CentOS List wrote:
CentOS List wrote:
I am running raid 1 on a centos 4.4. One of the harddisk (sda1)
failed. How can i carry on running the server using only sda2?
Generate a grub floppy and use that to load the grub menu from the
sdb (probably now sda) disk.
If you are really talking about sda1 and sda2, those are
partitions on the same disk.
Is there a detail step by step howto? The raid 1 has no LVM. just
md0, md1 and md2. md0 is /boot, md1 is swap and md2 is the storage.
I had replace sba with a new disk. I tried to boot up and it says
kernel panic.
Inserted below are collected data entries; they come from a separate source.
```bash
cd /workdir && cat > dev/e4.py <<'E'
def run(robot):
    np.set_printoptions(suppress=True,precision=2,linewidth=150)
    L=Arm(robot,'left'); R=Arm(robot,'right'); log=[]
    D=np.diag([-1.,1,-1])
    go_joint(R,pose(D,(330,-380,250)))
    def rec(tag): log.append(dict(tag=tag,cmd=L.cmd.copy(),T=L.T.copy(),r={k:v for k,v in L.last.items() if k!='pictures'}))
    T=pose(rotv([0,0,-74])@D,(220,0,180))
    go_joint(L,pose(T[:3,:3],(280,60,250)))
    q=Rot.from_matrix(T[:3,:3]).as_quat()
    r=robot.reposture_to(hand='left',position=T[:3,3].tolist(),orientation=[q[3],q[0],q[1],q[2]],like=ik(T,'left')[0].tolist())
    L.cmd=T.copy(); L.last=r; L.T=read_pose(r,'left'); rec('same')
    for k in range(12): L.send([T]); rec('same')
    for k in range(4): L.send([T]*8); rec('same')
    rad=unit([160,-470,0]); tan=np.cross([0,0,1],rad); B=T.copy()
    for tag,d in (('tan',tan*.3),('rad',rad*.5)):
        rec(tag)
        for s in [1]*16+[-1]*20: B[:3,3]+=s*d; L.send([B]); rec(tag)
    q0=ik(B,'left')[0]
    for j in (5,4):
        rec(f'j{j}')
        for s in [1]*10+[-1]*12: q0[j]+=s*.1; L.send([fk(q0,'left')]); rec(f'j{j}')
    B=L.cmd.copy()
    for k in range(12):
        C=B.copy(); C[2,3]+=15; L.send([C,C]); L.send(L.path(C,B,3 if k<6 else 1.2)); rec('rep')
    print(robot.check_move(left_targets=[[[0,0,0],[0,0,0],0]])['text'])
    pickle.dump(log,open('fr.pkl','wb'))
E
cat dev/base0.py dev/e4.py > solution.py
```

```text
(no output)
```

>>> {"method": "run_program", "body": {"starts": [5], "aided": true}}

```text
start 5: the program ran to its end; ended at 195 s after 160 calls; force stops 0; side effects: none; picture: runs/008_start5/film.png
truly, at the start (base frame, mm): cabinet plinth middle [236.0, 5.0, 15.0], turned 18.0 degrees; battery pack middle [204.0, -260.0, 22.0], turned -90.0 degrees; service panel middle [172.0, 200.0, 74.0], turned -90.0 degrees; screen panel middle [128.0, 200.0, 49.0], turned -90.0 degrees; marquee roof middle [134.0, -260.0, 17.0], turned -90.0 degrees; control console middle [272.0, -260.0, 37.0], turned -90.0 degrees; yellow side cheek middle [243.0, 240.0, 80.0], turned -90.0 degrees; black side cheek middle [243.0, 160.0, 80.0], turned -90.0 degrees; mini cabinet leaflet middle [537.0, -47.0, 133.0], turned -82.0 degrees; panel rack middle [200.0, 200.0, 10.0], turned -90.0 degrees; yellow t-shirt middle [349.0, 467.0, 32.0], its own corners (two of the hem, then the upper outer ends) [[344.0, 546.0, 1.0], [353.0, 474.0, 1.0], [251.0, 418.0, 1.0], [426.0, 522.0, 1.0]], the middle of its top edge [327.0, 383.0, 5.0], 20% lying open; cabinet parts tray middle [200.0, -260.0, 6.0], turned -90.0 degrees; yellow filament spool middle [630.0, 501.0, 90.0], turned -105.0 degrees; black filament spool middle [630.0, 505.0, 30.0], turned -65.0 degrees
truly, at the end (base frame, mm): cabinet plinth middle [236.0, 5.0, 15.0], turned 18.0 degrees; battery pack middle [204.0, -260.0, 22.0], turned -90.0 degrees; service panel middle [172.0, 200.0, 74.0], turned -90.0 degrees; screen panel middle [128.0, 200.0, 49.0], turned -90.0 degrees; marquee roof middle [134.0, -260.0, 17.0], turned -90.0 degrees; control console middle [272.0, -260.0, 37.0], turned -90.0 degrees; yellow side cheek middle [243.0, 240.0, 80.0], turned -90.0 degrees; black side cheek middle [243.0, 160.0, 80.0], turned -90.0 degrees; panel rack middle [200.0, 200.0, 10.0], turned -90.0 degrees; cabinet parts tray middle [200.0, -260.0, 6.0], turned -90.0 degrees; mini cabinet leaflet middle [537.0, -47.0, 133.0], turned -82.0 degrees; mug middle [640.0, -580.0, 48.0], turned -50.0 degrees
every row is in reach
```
How am i going to reconstruct the raid and sync sdb
to sda?
It might be easier to swap the old sdb into the sda position so
you'll boot from it, but you should also be able to boot the install
cd with
If swapped and booted, and got a kernel panic error.
'linux rescue' at the boot prompt, let it detect and mount your
system (which will be the 'broken' raid devices with their single
members),
If i use linux rescue, The 3 mds I created are gone. /cat
/proc/mdstat says Personalitlies: [raid0] [raid1] [raid5] [raid6], no
longer Personalities : [raid1]
Perhaps your raid wasn't really working the way you thought before.
From the rescue boot, does fdisk show the 3 partitions on the old disk
with type 'fd'? Can you mount the old /boot and / partitions
somewhere by hand? You should be able to do this with the /dev/sda1
and /dev/sda3 device names if the md devices aren't detected at boot.
cat /proc/partitions still shows me the 3 partitions.
Does fdisk say that they are type 'fd'(raid autodetect)?
Yes. There are 3 fd (raid autodetect)
I actually copied
/boot to the "replaced disk" and it is able to boot up, but without any
filesystem, so i guess the boot is still intact. So do i need to mount
/boot and /?
If you can get the original partitions to be detected as their md
devices you should fdisk matching partitions on the replacement disk,
then 'mdadm --add ...' to add them and they will automatically sync up.
So I just have to manually add md to the 3 partitions?